The flight crew comprised a captain and a first officer. A check pilot seated behind the pilots was evaluating instrument flight rules (IFR) proficiency. The pilots were licensed and certified for the first officer’s flight as part of a pilot proficiency check (PPC) and under existing regulations.

The first officer was at the controls. Before employment with Propair, the first officer had been an instructor on the ground and on simulators with Bombardier. During service with Bombardier, a recurring simulator drill involved reproducing a runway incursion with a second aircraft during take-off. The purpose of the exercise was to teach the trainee pilot to notice and quickly react to the unauthorized presence of an aircraft on the runway.

The first officer did not notice SKV7516 at the time that PRO104 began its take-off run. The first officer saw SKV7516 as the latter was about to advance onto the runway. The circumstances of the runway incursion were similar to the scenario reproduced in the simulator. The first officer immediately rejected the take-off. The captain was busy monitoring the engine parameters and anemometer, and did not see SKV7516. The check pilot could not see the other aircraft.

Visual scanning technique

The human field of vision includes foveal and peripheral vision. Foveal vision is in the centre of the field of vision and is relatively small. It provides visual acuity or, in other words, the perception of details. Outside of this central, cone-shaped area of vision, details are not perceived. Peripheral vision is mainly characterized by the ability to detect movement and changes in luminosity.

Detecting the presence of a distant aircraft normally requires foveal vision, given the size of the object, which is why visual scanning is needed to bring foveal vision into the entire field of vision. Focusing the eye is also critical in detecting an object. The eye requires 1 or 2 seconds to refocus. Consequently, the scanning technique must involve focusing a number of times in sequence in order to detect objects. Continuous scanning without focusing results in blurred vision.

The block method is the visual scanning method recommended in the industry, which involves dividing the field of vision into several sections. Scanning each block separately allows the eye to focus so that it can detect details in the centre and objects in motion on the periphery. Scanning can be conducted from left to right, from right to left, or from the centre. Visual scanning can be performed in flight or on the ground.

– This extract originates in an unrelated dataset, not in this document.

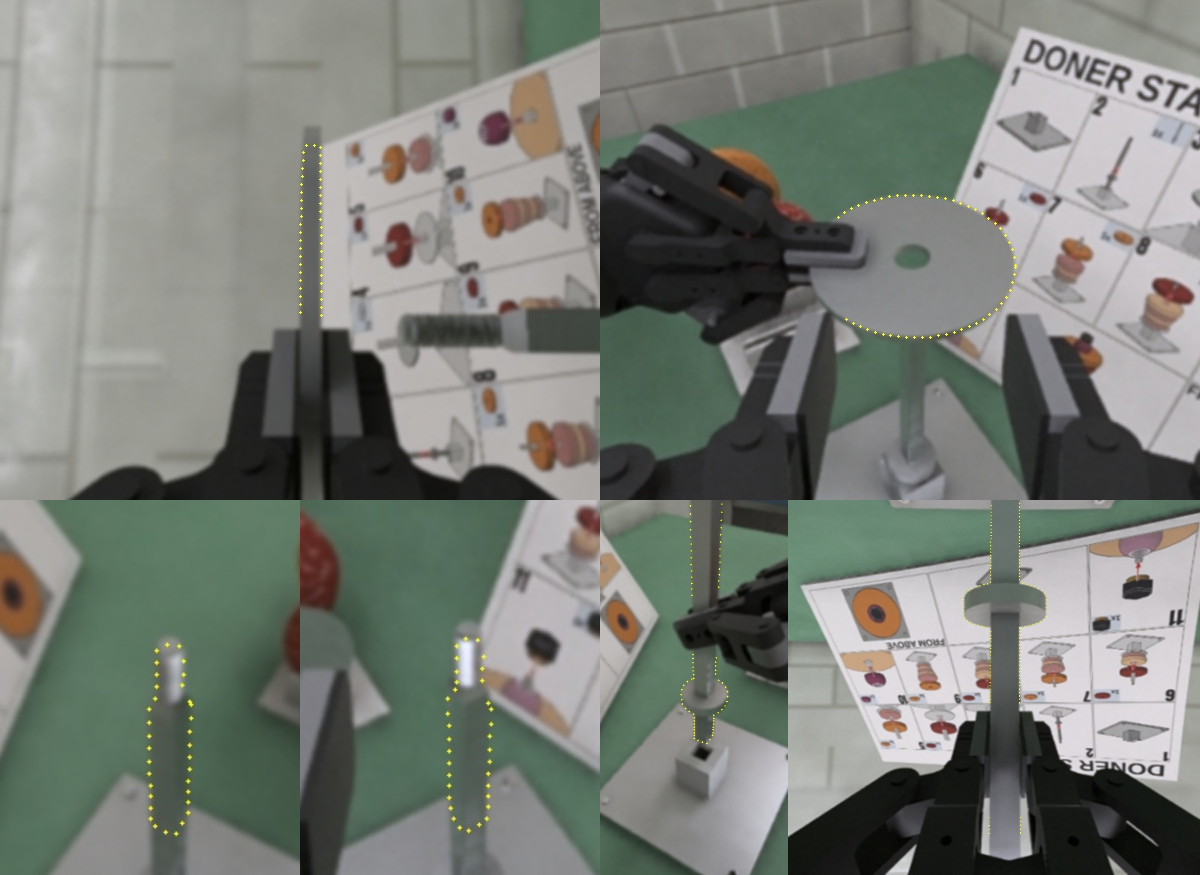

In this case, the captain of SKV7516, seated on the left, began scanning by looking at the sky, and then looked toward the extremity of Runway 28. The first officer, seated on the right, began scanning from the intersection of Runway 28 and Taxiway Echo, and then along the runway to the right toward the extremity of Runway 28, finally looking at the sky. At the beginning of these visual scans, PRO104 was moving on the threshold of Runway 28.

Sky regional operating procedures

Normal operating procedures used by Sky Regional flight crews include the flight manual and the company’s aircraft SOPs, which aim to standardize how flight crews perform their tasks. Sky Regional has developed the following SOPs in order to ensure good communications with ATC and to avoid errors:

  • Both crew members should listen to ATC clearances. The pilot monitoring (PM) will read back the clearance, and the pilot flying (PF) will confirm his/her understanding of the clearance to the PM.
  • Pilot(s) will monitor the appropriate tower frequency when anticipating a clearance to cross or taxi onto an active runway.
  • When approaching an entrance to an active runway, pilot(s) will ensure compliance with hold-short or crossing clearance by discontinuing non-monitoring tasks (e.g., flight management system [FMS] programming, airborne communications addressing and reporting system [ACARS], company radio calls, etc.).
  • Before crossing or taxiing onto any runway, verbally confirm ATC clearance with other crew member(s) (if multi-crew), and visually scan the runway and approach area.

Test

The TSB investigators went to Taxiway Echo at the location where SKV7516 was positioned when PRO104 entered Runway 28. This was done at the same time of day as the occurrence. A camera was placed at a height equivalent to the eye-to-wheel height of the DHC-8. The following observations were made:

Figure 4. Reflection of solar rays [D]

Click image to enlarge.

  • Although visibility problems have never been reported, the structures indicating the positions of the de-icing bays can momentarily hamper the vision of pilots taxiing south on Echo and obstruct the threshold of Runway 28. However, proper visual scanning makes it possible to see the runway threshold between these structures when the aircraft is moving.
  • The King Air and its landing light were clearly visible from the runway hold line.
  • The sun’s rays were reflected in the windows of a building standing in the background of the runway threshold (Figure 4).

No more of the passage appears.